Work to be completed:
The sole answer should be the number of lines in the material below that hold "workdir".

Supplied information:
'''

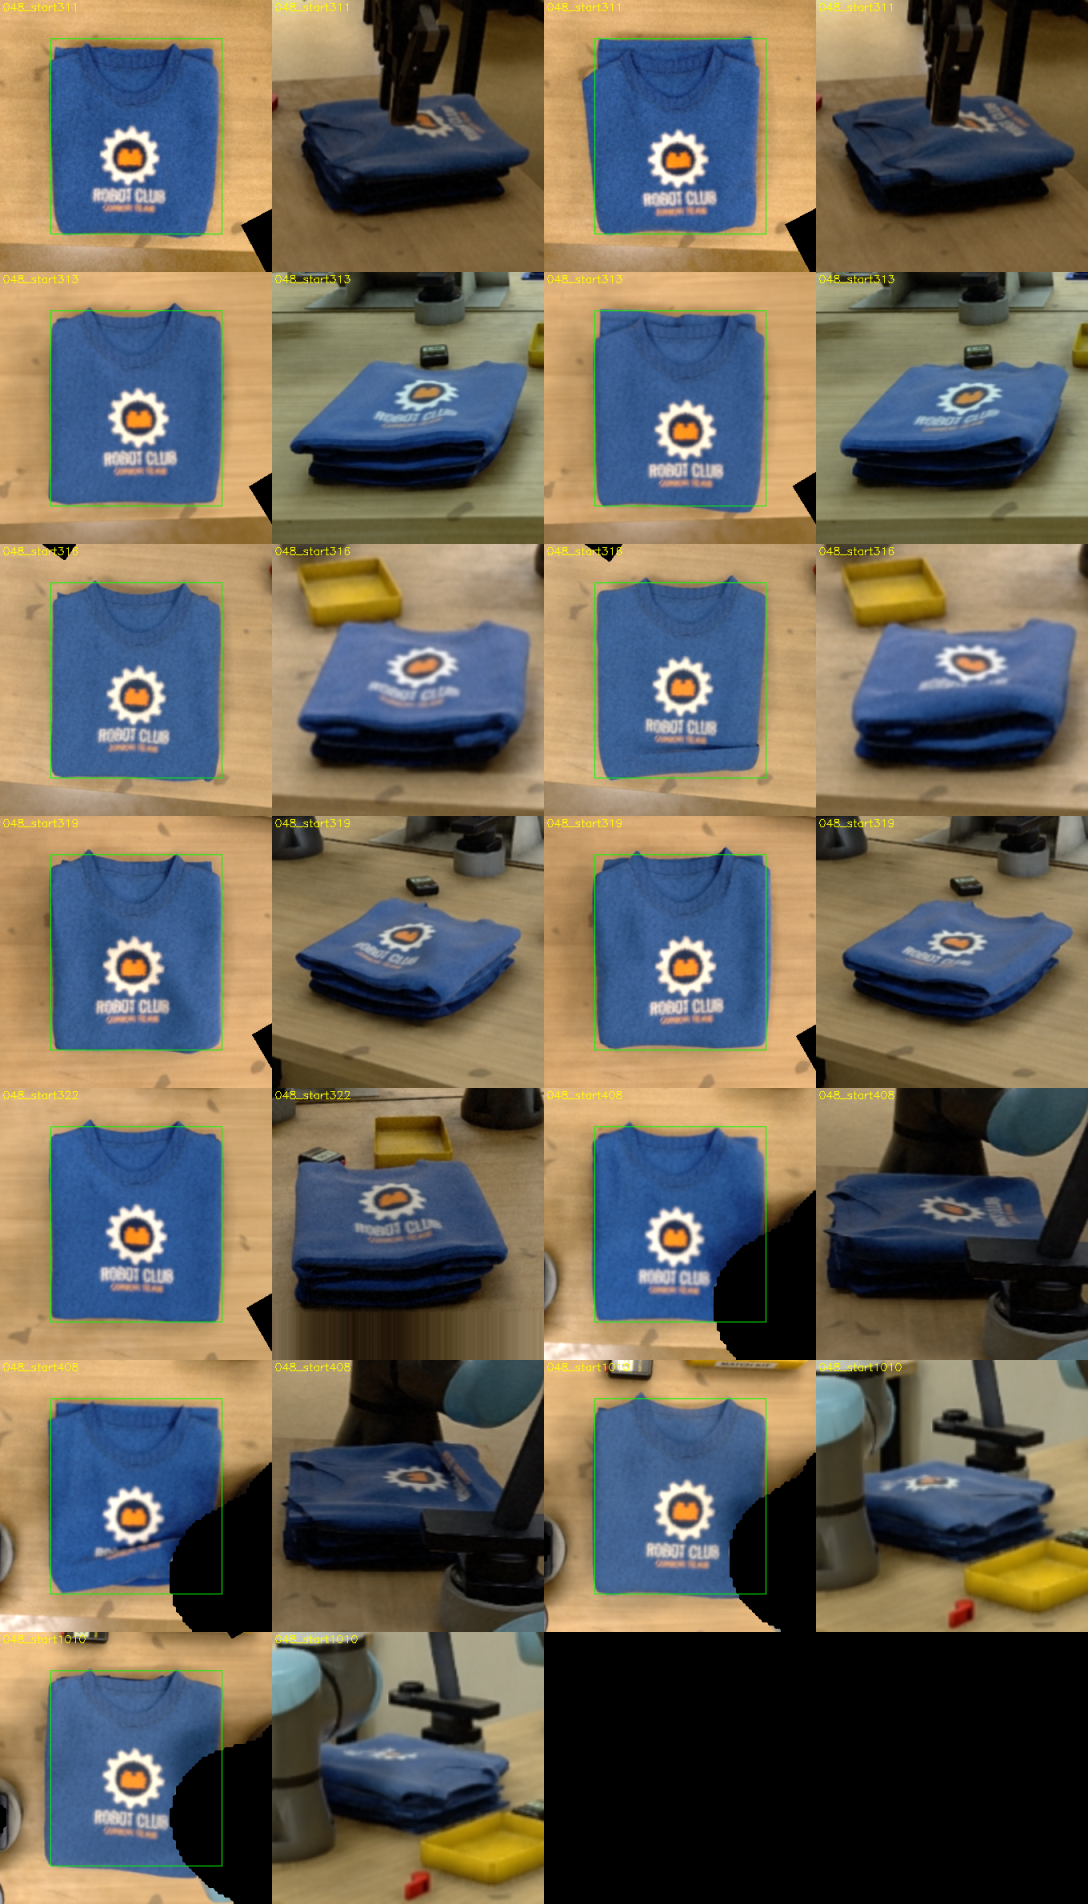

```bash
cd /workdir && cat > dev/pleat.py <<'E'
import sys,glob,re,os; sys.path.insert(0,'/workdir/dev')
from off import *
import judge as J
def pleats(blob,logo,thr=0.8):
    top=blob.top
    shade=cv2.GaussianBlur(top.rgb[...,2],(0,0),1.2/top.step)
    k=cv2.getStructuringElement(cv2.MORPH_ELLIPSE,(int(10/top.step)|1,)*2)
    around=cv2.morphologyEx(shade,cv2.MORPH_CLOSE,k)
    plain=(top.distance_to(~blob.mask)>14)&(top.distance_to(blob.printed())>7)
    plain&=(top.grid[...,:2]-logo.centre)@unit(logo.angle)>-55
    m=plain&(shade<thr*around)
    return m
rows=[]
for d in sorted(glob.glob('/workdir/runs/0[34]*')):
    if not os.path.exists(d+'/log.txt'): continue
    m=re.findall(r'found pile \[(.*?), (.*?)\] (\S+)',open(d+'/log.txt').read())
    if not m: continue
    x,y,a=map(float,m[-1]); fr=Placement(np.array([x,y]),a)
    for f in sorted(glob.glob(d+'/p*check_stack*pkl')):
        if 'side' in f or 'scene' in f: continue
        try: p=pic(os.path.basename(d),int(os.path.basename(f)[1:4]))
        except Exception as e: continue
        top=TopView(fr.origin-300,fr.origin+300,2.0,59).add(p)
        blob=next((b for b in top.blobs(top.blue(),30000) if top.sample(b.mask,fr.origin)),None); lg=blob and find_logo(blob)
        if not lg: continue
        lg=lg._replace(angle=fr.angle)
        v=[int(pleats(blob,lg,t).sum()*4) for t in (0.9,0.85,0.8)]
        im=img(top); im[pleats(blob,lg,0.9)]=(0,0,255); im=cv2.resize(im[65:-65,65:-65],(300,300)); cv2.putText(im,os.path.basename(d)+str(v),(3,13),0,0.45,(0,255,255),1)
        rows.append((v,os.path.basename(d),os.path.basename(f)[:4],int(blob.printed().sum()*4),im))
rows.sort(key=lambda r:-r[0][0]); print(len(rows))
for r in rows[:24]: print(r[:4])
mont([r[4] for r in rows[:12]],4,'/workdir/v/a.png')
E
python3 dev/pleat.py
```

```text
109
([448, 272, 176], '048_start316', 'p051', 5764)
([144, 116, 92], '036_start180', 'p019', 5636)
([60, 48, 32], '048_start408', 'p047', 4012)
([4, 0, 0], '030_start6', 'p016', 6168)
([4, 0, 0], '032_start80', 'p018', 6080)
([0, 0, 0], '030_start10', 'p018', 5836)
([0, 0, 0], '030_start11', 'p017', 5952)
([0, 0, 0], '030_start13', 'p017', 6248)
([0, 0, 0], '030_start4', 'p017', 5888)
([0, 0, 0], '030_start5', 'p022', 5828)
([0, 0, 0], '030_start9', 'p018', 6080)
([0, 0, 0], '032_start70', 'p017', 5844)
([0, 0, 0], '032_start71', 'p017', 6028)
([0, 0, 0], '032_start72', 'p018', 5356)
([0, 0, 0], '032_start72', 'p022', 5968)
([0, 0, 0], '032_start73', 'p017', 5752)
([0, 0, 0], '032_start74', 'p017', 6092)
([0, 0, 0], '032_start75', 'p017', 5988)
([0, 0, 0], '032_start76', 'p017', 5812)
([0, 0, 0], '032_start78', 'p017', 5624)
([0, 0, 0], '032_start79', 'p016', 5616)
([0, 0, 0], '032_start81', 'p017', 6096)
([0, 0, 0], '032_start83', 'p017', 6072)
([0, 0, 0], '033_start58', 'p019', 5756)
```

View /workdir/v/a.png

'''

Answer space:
5